Beelddenken en lezen

Beelddenken en lezen

Wat is lezen?

Lezen is een van de meest complexe dingen die wij als mensen kunnen leren. Lezen begint met het goed zien van de letters en woorden. De zes oogspieren zorgen voor een soepel samenwerking van de ogen. Om te kunnen lezen, moeten we de letters kunnen vertalen naar klanken en de klanken kunnen vertalen naar letters en moet er een soepele oog-samenwerking zijn.

Technisch lezen

Hoe zit technisch lezen in elkaar? Bij het technisch lezen zijn er drie strategieën mogelijk om te lezen:

  • Spellen (Decoderen)
  • Directe herkenning
  • Radend lezen (Anticiperen)

Wat houdt spellen in?

Het kind bekijkt het woord `ik`. Hij koppelt de klank aan de letter i, dus spreekt uit i. Aan de tweede letter k, koppelt hij de klank kuu…
Het is dus belangrijk dat het kind de teken-klank-koppeling beheerst en de klank-teken-koppeling beheerst om te kunnen spellen.
Dan voegt het kind de klanken samen en zegt het woord `ik`. Dit samenvoegen noemen we synthese.

Synthese

Het samenvoegen van losse letters of lettergrepen tot één woord heet synthese. Jonge, beginnende lezers zullen de losse letters van een woord spellen om zo tot een woord (synthese) te komen.

Beelddenkers hebben vaak problemen met het automatiseren van de letters/klanken. Hierdoor blijven zij vaak lang spellen of ze slaan het spellen over en gaan over op het herkennen en raden.

Het is dus belangrijk om te kijken of het kind problemen ondervindt bij het benoemen van de letters/klanken of bij het samenvoegen (synthese).

Lettergrepen herkennen

Als het kind al iets verder is met lezen, zal hij groepjes letters (lettergrepen) in een woord herkennen.

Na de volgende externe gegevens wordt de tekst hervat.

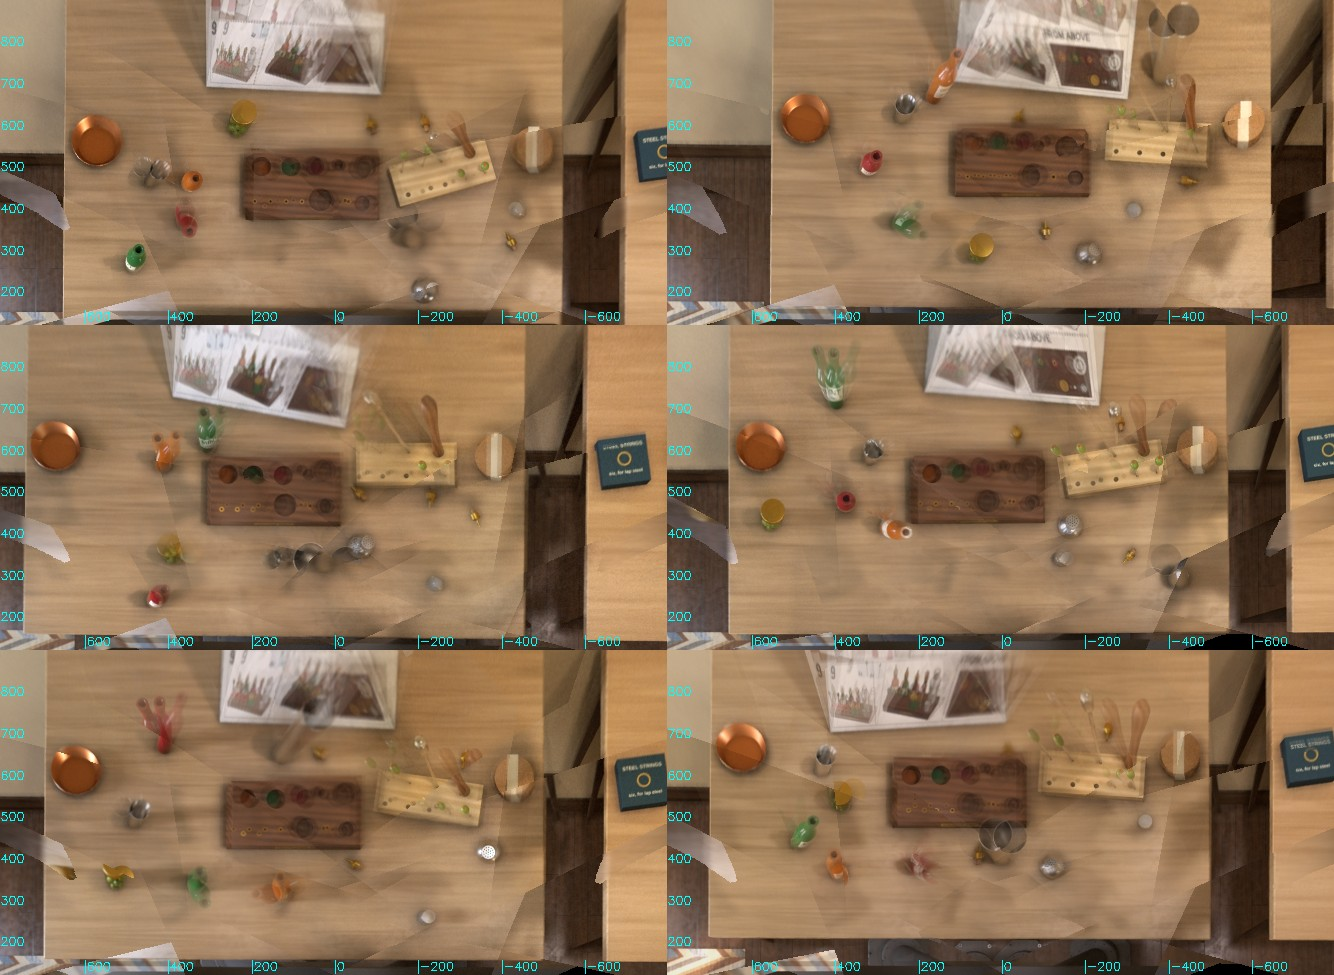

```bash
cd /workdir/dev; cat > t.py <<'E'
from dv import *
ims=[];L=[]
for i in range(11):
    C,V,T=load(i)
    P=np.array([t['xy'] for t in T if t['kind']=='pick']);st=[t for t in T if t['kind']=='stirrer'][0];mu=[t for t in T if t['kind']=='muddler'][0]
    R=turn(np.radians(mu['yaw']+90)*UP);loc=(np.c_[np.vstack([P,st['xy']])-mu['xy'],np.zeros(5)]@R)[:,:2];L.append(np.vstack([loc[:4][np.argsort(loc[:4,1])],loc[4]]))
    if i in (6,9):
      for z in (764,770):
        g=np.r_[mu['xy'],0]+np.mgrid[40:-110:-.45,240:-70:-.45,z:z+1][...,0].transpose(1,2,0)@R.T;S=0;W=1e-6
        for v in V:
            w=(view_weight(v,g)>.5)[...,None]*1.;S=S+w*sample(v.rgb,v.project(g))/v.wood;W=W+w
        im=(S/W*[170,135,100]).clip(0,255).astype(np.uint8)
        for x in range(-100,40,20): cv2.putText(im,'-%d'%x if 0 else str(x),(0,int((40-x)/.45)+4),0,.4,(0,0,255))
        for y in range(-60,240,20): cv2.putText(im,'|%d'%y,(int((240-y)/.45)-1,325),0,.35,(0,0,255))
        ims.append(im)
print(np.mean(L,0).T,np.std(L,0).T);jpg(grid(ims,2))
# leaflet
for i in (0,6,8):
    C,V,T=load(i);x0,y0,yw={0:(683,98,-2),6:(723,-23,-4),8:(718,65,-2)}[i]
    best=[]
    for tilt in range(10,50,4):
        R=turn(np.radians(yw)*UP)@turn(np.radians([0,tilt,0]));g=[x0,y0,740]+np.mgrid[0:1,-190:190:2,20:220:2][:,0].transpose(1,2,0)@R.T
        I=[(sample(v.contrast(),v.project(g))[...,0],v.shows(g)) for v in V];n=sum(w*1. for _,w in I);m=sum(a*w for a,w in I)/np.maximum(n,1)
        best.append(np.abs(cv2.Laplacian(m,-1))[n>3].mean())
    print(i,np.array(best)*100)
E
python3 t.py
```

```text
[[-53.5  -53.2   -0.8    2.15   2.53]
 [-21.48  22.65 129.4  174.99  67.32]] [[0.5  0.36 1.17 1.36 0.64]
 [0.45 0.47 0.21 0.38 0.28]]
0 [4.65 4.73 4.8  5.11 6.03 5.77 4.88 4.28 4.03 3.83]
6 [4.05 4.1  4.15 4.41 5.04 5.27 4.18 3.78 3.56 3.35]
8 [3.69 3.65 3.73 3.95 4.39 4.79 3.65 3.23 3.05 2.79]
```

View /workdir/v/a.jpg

Daarna zal hij de lettergrepen samenvoegen tot een woord.

Het kind moet bijvoorbeeld het woord `speeltuin` lezen. Het kind leest de eerste lettergreep `speel` en leest dan de tweede lettergreep `tuin`. Het kind voegt de twee lettergrepen samen en zegt: `speeltuin`.

Direct het woord herkennen

Het kind herkent een woord, bijvoorbeeld `kim` direct en leest het woord in zijn geheel: `kim`. Het spellen van de losse letters/klanken is niet meer nodig.

Zwakke automatisering

Beelddenkers kunnen moeite hebben met het automatiseren van betekenisloze informatie, zoals klank-teken- en teken-klankkoppeling.
Beelddenkers met een zwakke teken-klank en klank-teken koppeling kunnen te snel overstappen op radend lezen. Ze kunnen het woord niet goed spellen, herkennen het woord niet, maar willen wel doorlezen. Vaak gaat dit raden ze nog goed af! Beelddenkers zijn snelle kijkers. Ze combineren alle informatie zoals: vorm, het verhaal, het beeld, illustraties, enz. en gokken dan goed.
Bij het herkennen van de woorden zullen deze kinderen eerder gebruikmaken van de vorm van de letters in het woord zoals stokjes, rondjes, enz. De opvallende letters/klanken in het woord en het beeld dat het bij ze oproept, in plaats van te kijken naar het woordbeeld zelf. Het beeld verdringt vaak het woordbeeld.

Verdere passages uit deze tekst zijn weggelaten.